The Interior of

Most of the interior of Jupiter is liquid (primarily hydrogen and about 10% helium). The central temperatures are thought to lie in the 13,000-35,000 degree Celsius range, and the central pressure is about 100 million Earth atmospheres. We infer indirectly that the small core (perhaps a few tens of Earth masses) is rocky.

Liquid Metallic Hydrogen

The inner layers of highly compressed hydrogen are in a state that has never been produced on the Earth. Normally, hydrogen does not conduct heat or electricity very well, which are defining characteristics for a metal. Thus, under normal conditions hydrogen is not a metal. Under the extreme pressure found deep inside Jupiter, theory suggests that the electrons are released from the hydrogen molecules and are free to move about the interior. This causes hydrogen to behave as a metal: it becomes conducting for both heat and electricity.

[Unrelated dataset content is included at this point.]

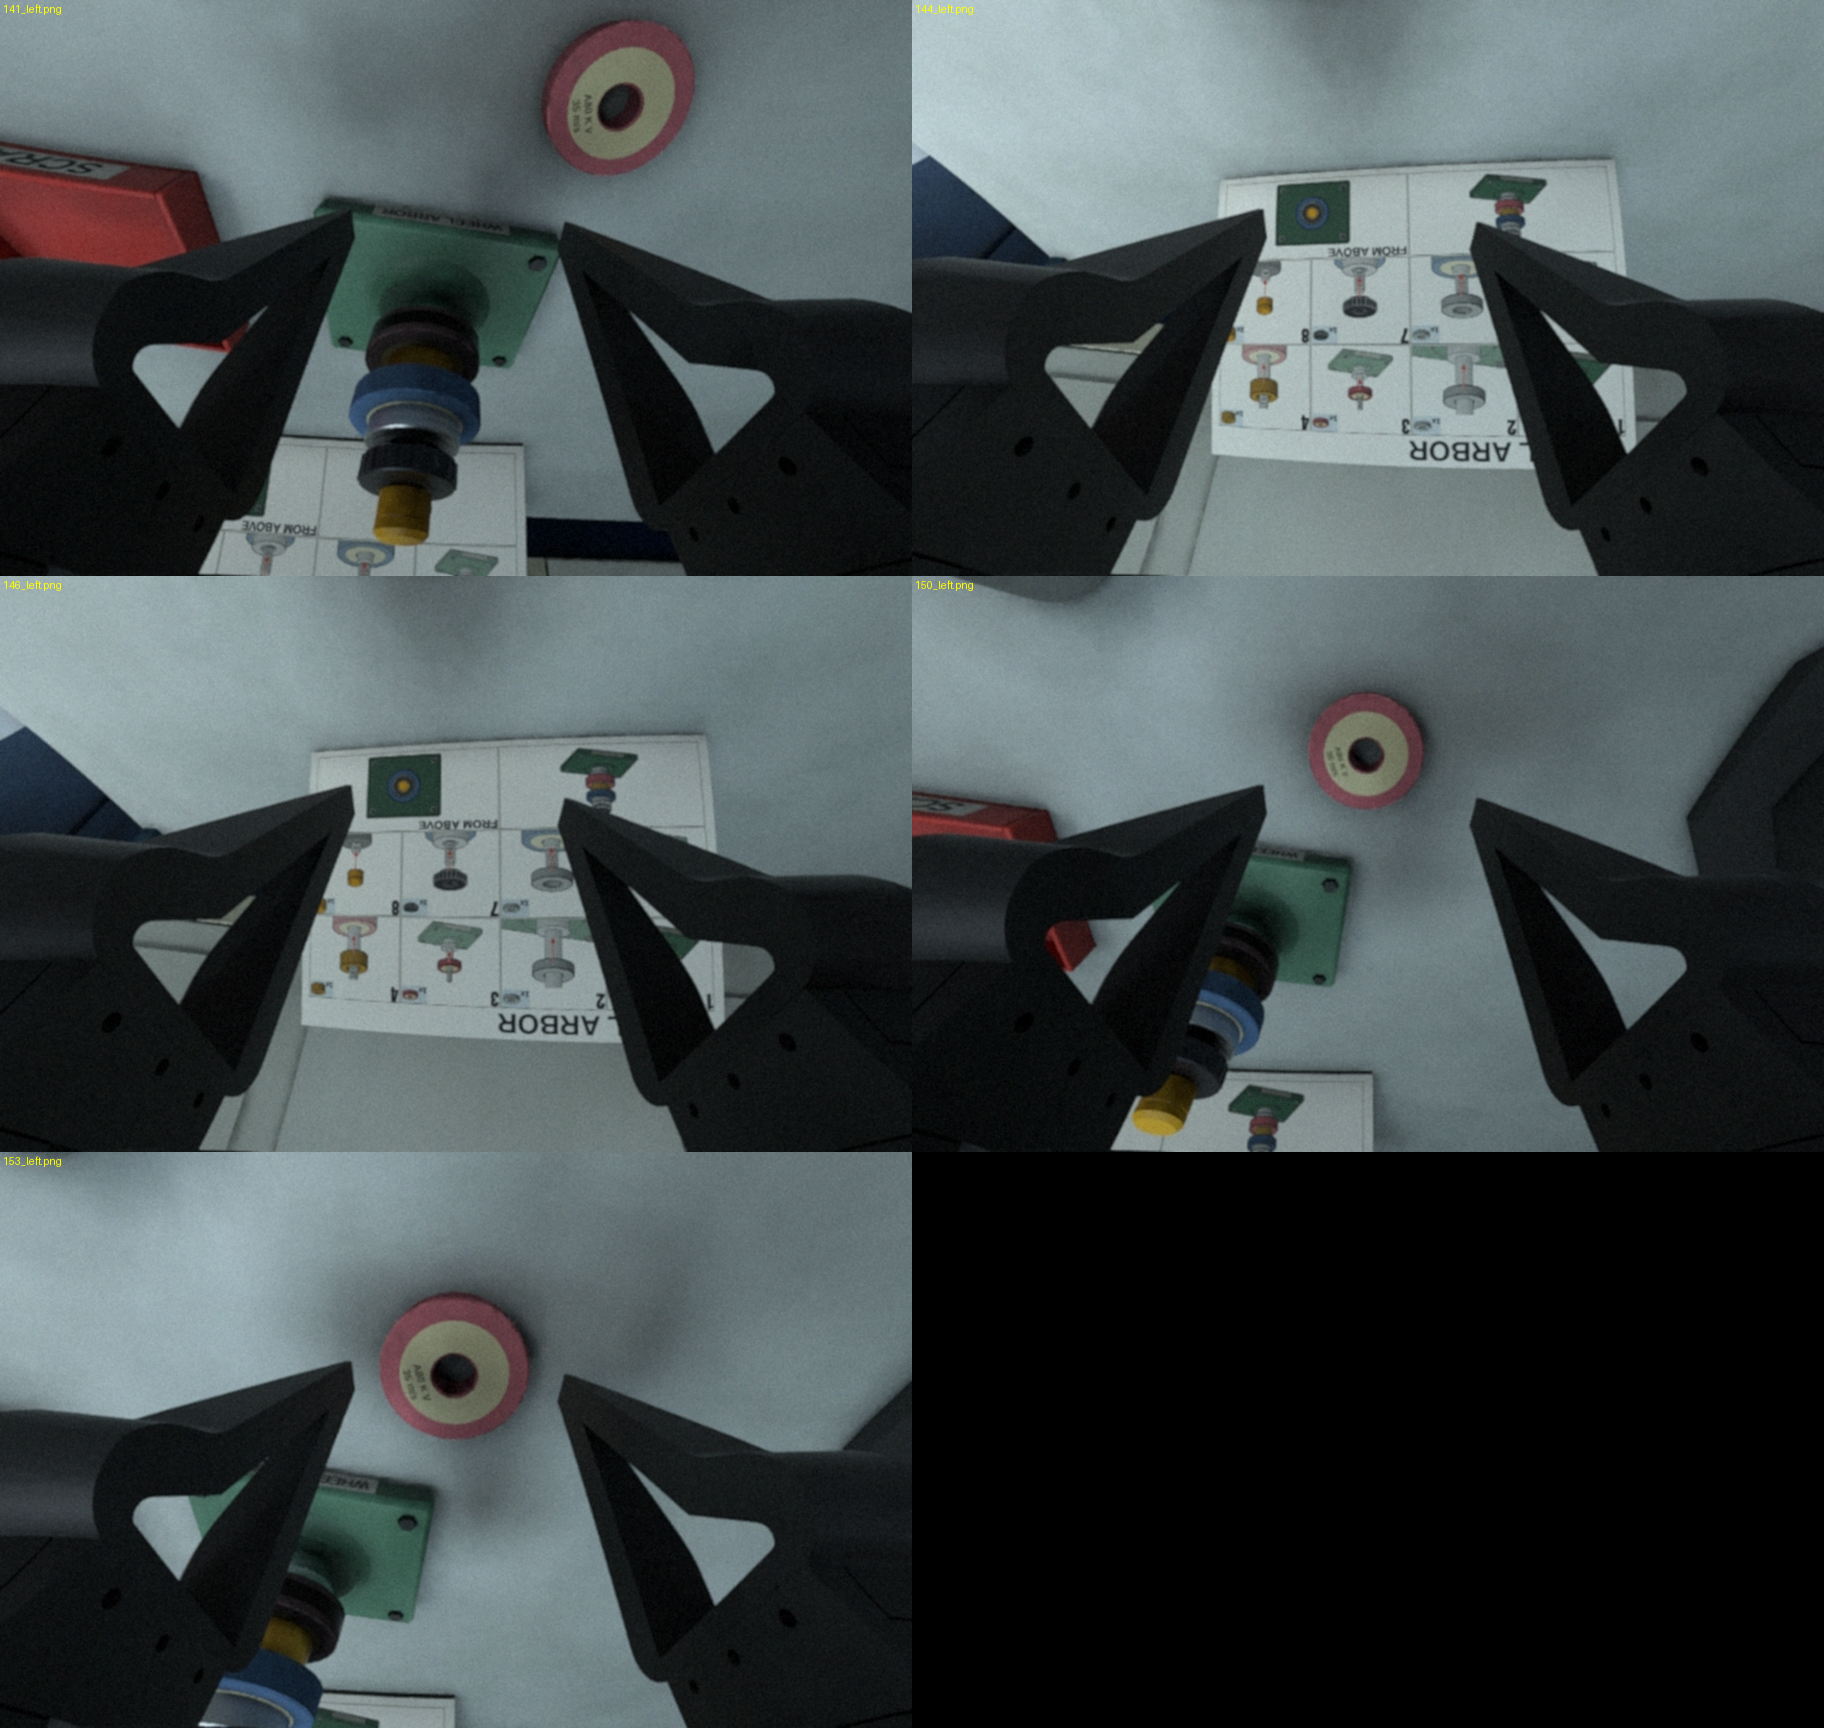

The intense magnetic field of Jupiter is thought to result from electrical currents in this region of metallic hydrogen that is spinning rapidly and thought to compose 75% of the planet's mass. We are limited in our understanding of Jupiter's interior by the fact that we have no laboratory knowledge of the behavior of hydrogen under such conditions and are forced to rely on theory. Conversely, the properties of Jupiter provide a stringent test of our understanding of matter under such extreme conditions.

Internal Source of Energy

Jupiter radiates 1.6 times a much energy as falls on it from the Sun. Thus, Jupiter has an internal heat source. It is thought that much of this heat is residual heat left over from the original collapse of the primordial nebula to form the Solar System, but some may come from slow contraction (liquids are highly incompressible, so Jupiter cannot be contracting very much.) This internal heat source is presumably responsible for driving the complex weather pattern in its atmosphere, unlike the Earth where the primary heat source driving the weather is the Sun.

A Large Planet or a Failed Star?

Calculations suggest that Jupiter lacks the mass to initiate hydrogen fusion reactions in its core and become a star by about a factor of 100. Since factors of 100 are not so large on astrophysical mass scales, it is legitimate at some level to view Jupiter as either a very large planet, or a failed star.